CECILE Bollocks. Fucking bollocks. You know what, Mum? I just Want out. Out of this shithole. I’d go anywhere.
Helen smirks as Cecile burns her fingers. Until she is handed a bowl of porridge.
HELEN I’m not fucking eating that. No way. It’s bad enough when it’s not bloody burnt.
CECILE Well, you’ll have to cook for yourself then, won’t you? Not my fucking problem. I’m late.
CECILE’s MOTHER (sneers) Off to play with the nice little Sisters in that convent, are you? That’s as far as you’re ever going to go.
Shovelling porridge into her mouth, Cecile ignores her mother. As she tips tools from the table into a backpack that has seen better days, a BUZZER sounds.

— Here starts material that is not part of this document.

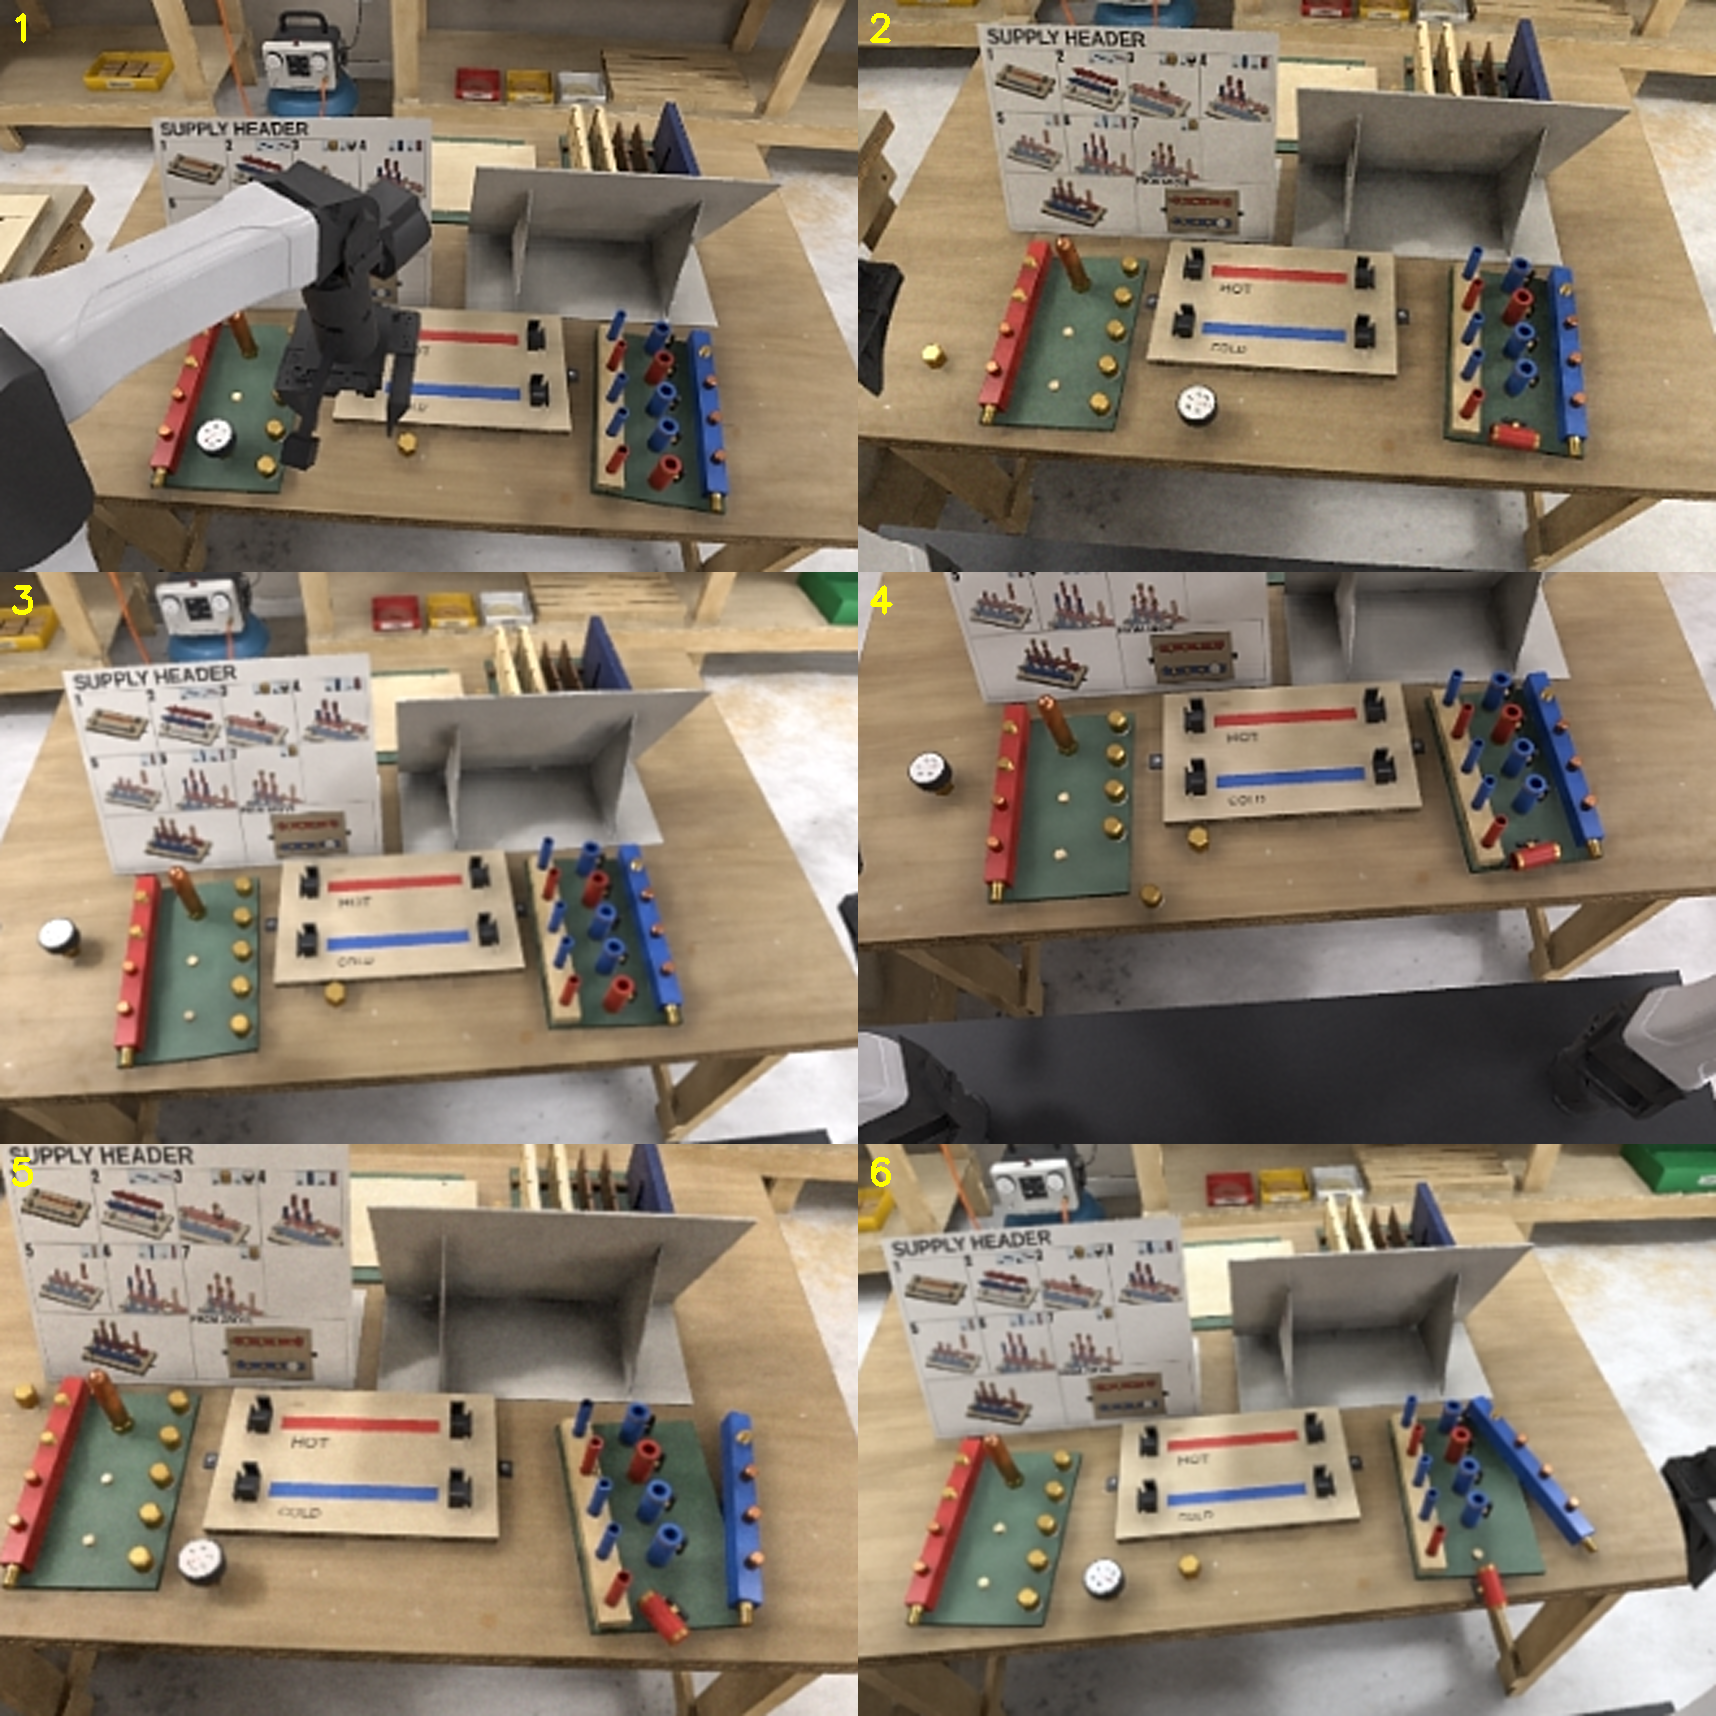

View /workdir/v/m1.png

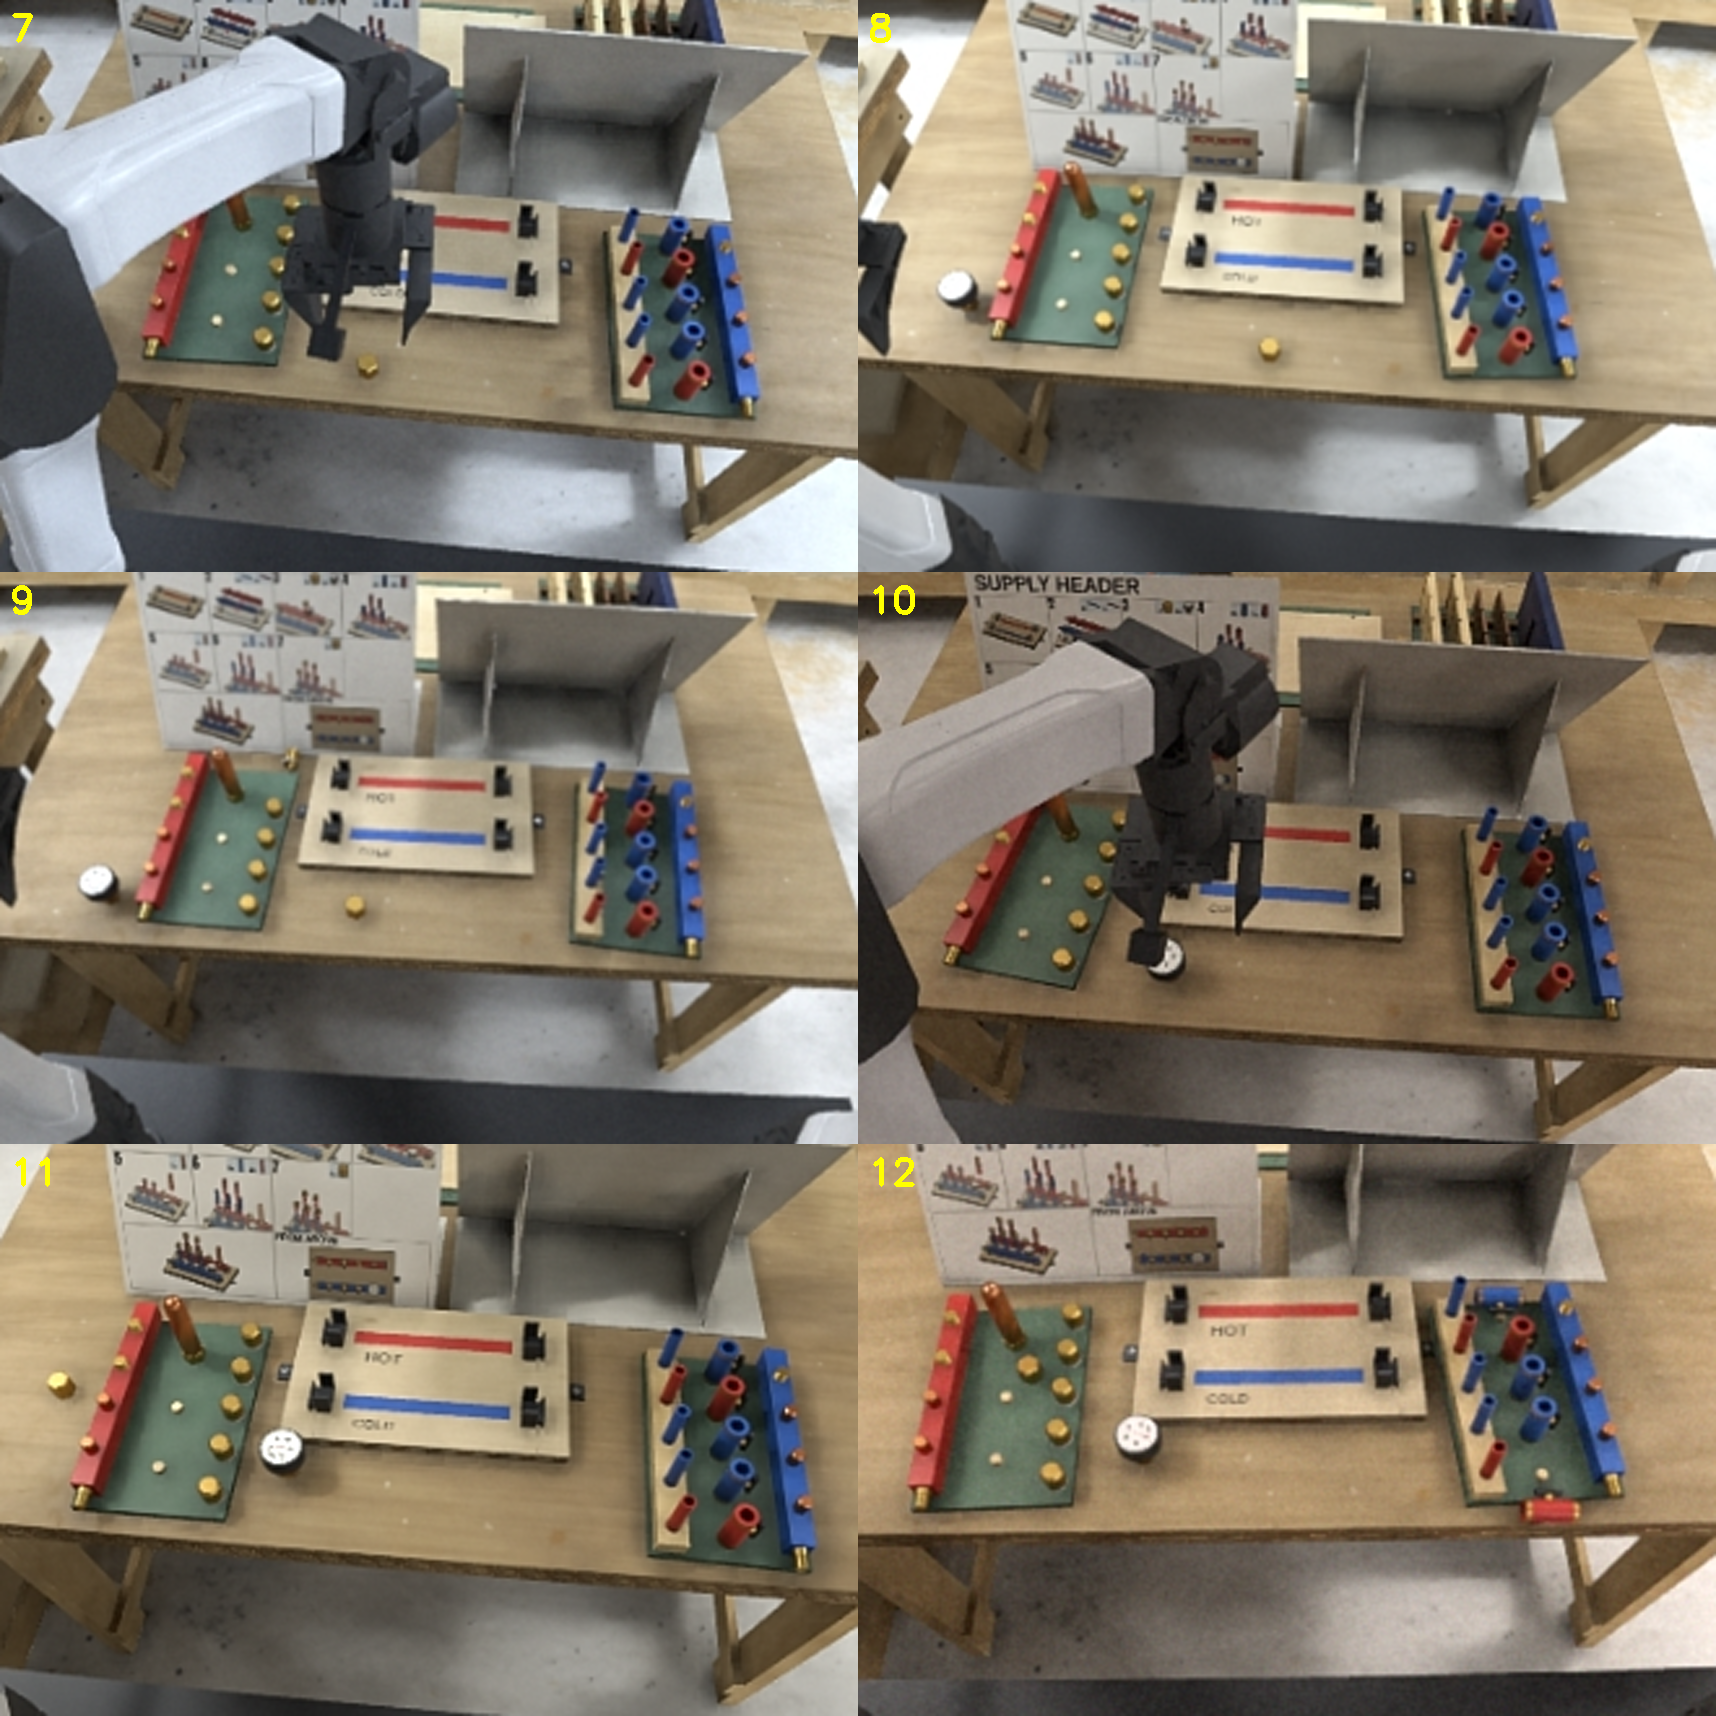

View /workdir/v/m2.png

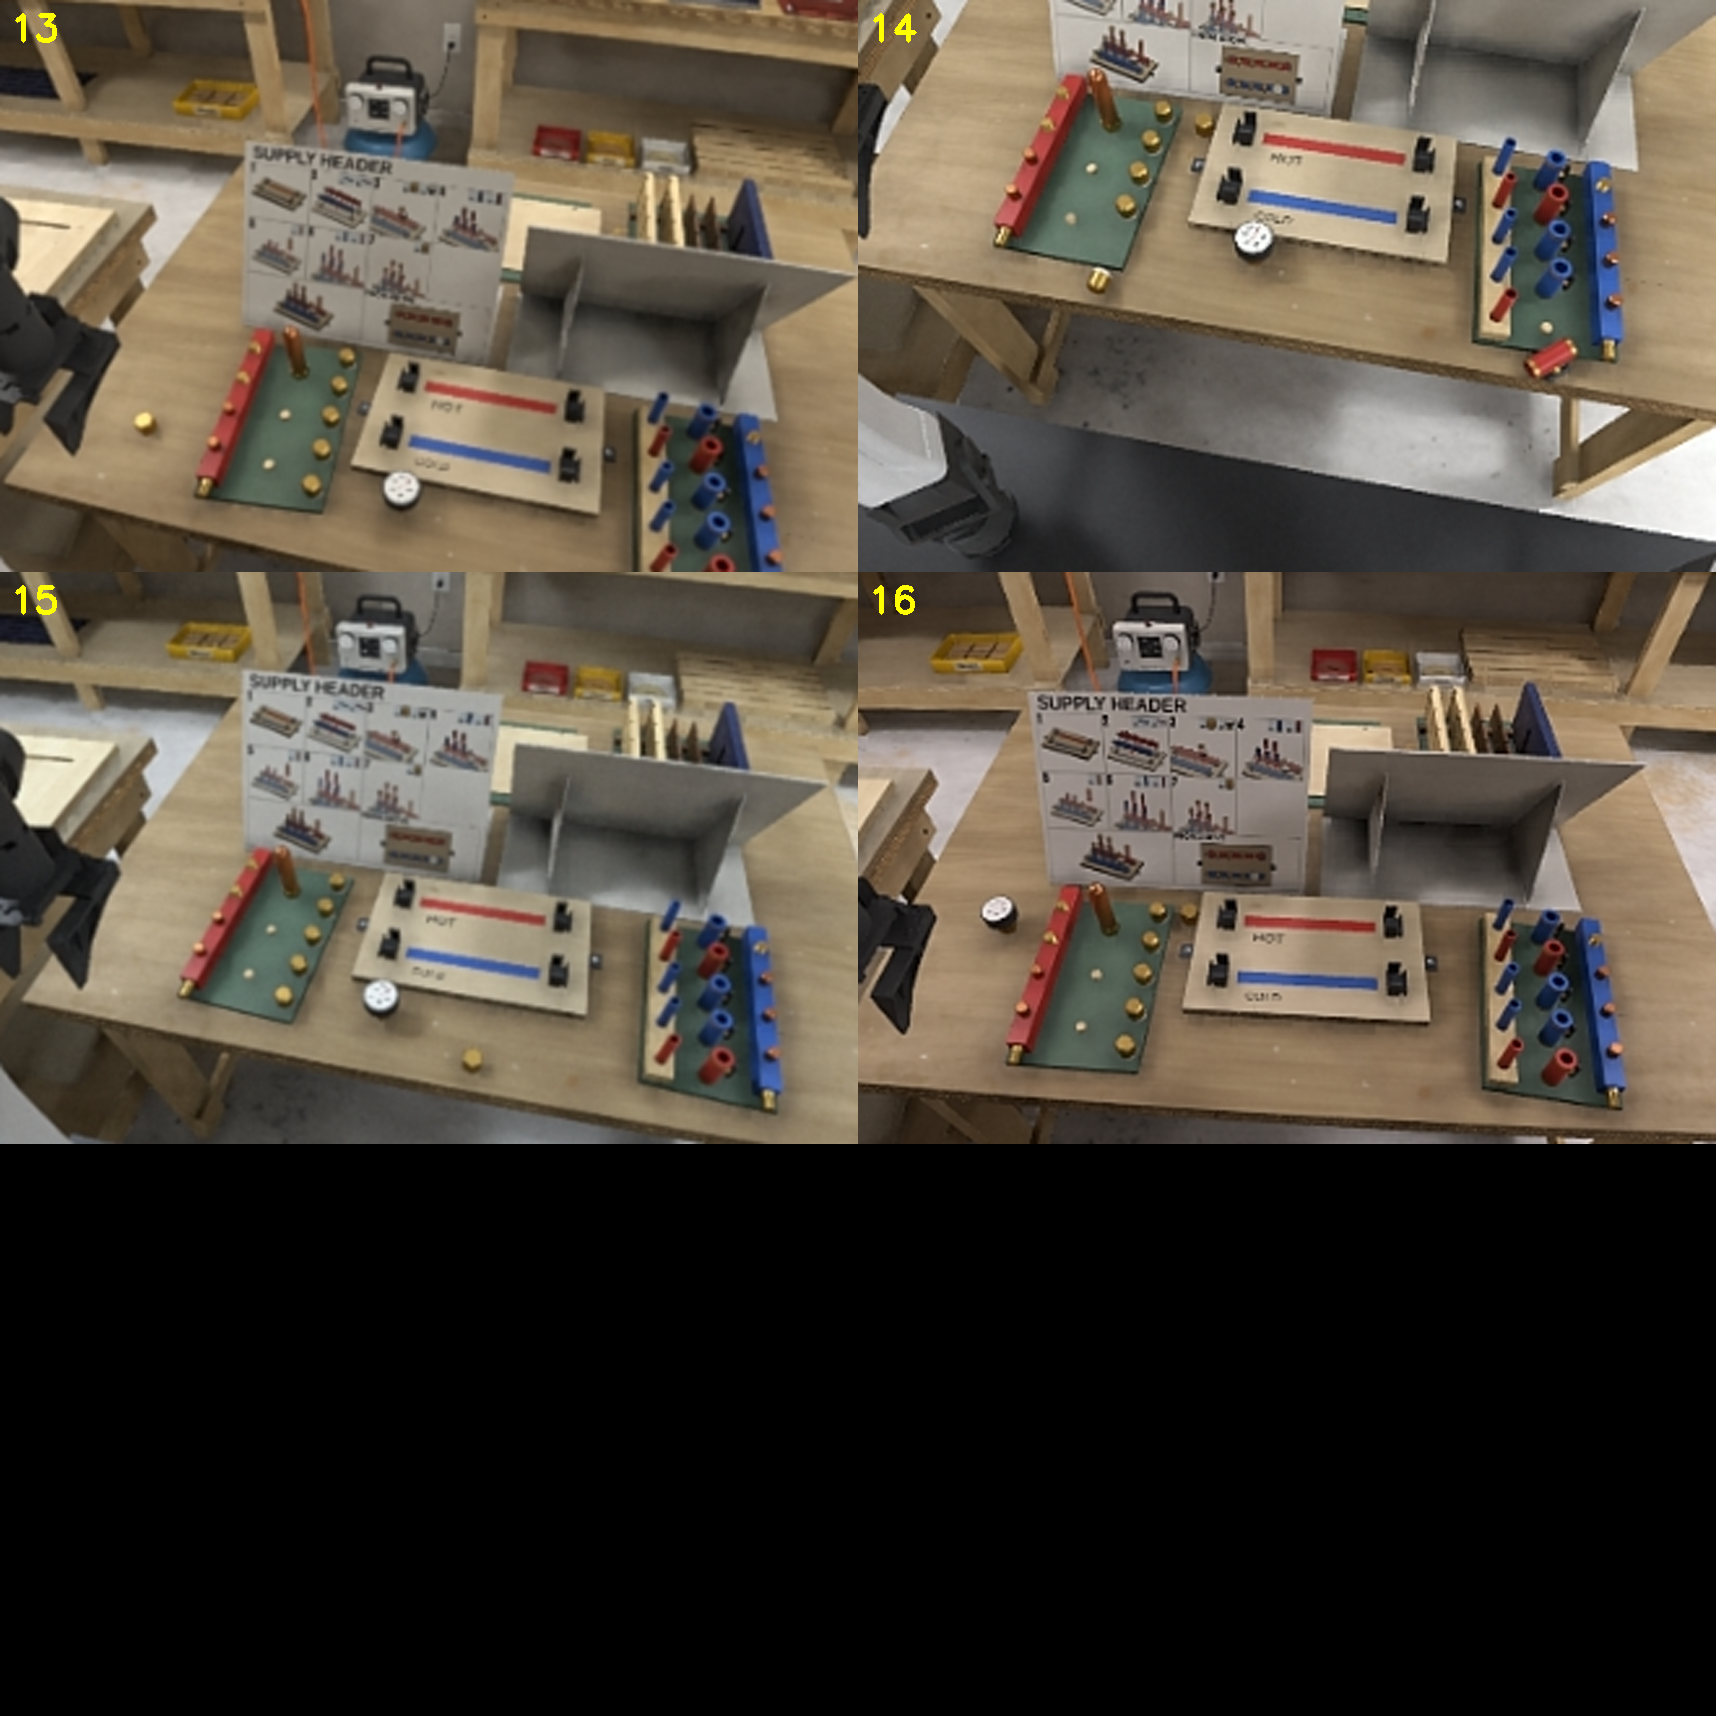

INT – CECILE’S FLAT, ENTRANCE HALL – CONTINUOUS
The intercom unit, mounted in a hallway too narrow to swing a punch, is cracked, revealing stripped wires.
CECILE Hello? Mother Marie?
EXT – CECILE’S APARTMENT BUILDING – CONTINUOUS
MARIE, straight-backed, mid-fifties with pinned up waist length hair, leans against the spider-cracked glass of the front door panel, quietly confident.
MARIE Hi Cecile, I was just passing. Thought I’d stop and remind you about lunchtime.
Waves of static flood Cecile’s voice. She sounds distracted.
CECILE Lunchtime?
MARIE Your appraisal meeting? (BEAT)
CECILE Oh, yeah, that. I’ll see you Later then, ok?
The intercom goes dead. Perplexed, Marie pauses before walking away.
Marie’s POV: Over her shoulder, a crack rises through the concrete of the typically 1960’s high rise apartment building up to the 17th floor, where an almost figure stands on the council-green painted balcony.
EXT – CONVENT GARDEN – MIDDAY
Cecile’s POV: The imposing red-brick building looms through the trees as she walks along a root-stricken tarmac path. What might once have been a lawn is dug over and crammed with vegetables. A gaggle of novices, awkward in wimples and jeans, half-heartedly tend to the vegetables.
Cecile smiles at CHLOE, lanky as only a teen can be, ineffectually attempting to strip turf.
CECILE You won’t get far like that.
She takes the spade, drops her backpack and swings; it bites into the turf with a morning’s worth of aggression.
CECILE (contd) You’ve got to put your back into it. Think about Janet.
Cecile’s POV: A pretty bubblehead stands on the other side of the patch, holding court to a swarm of girls. Chloe takes a white-knuckled swing, she nearly overbalances but the spade sinks deep into the turf and she looks up, grinning.
CECILE (contd) That’ll do. We’ll paint them fingers green yet.
EXT – CONVENT – MOMENTS LATER
Cecile’s POV The iron-striped sash windows on the first floor scatter paint flakes like dandruff. Above them, the space where a cross should be mounted feels awkward.
She takes a brick laying trowel out of her bag and carefully washes it under the garden tap. A line of nuns bob out of the front door and Cecile watches curiously.
INT – CONVENT – MOMENTS LATER
Cecile KNOCKS on a battered pine door, waiting for an answer before she tries the handle.
Cecile’s POV: The door opens just enough to reveal a small cluttered room. Two bookcases are visible, reaching from floor to ceiling. They are crammed with books, many in poor condition and piled two rows deep in places. A large desk at the far end of the room is overflowing with paperwork and what appears to be a pile of clean laundry.
A GROUP OF WOMEN are kneeling in front of the desk. Only two can be seen clearly. One of these is clearly Marie; the other is plumply middle-aged with grey-streaked hair escaping from a headscarf.
Cecile starts as she notices a large wooden crucifix on the desk. The women start to recite the Lord’s Prayer as Marie fetches a plain-looking chalice from underneath the pile of laundry. As she turns, Cecile jerks the door shut.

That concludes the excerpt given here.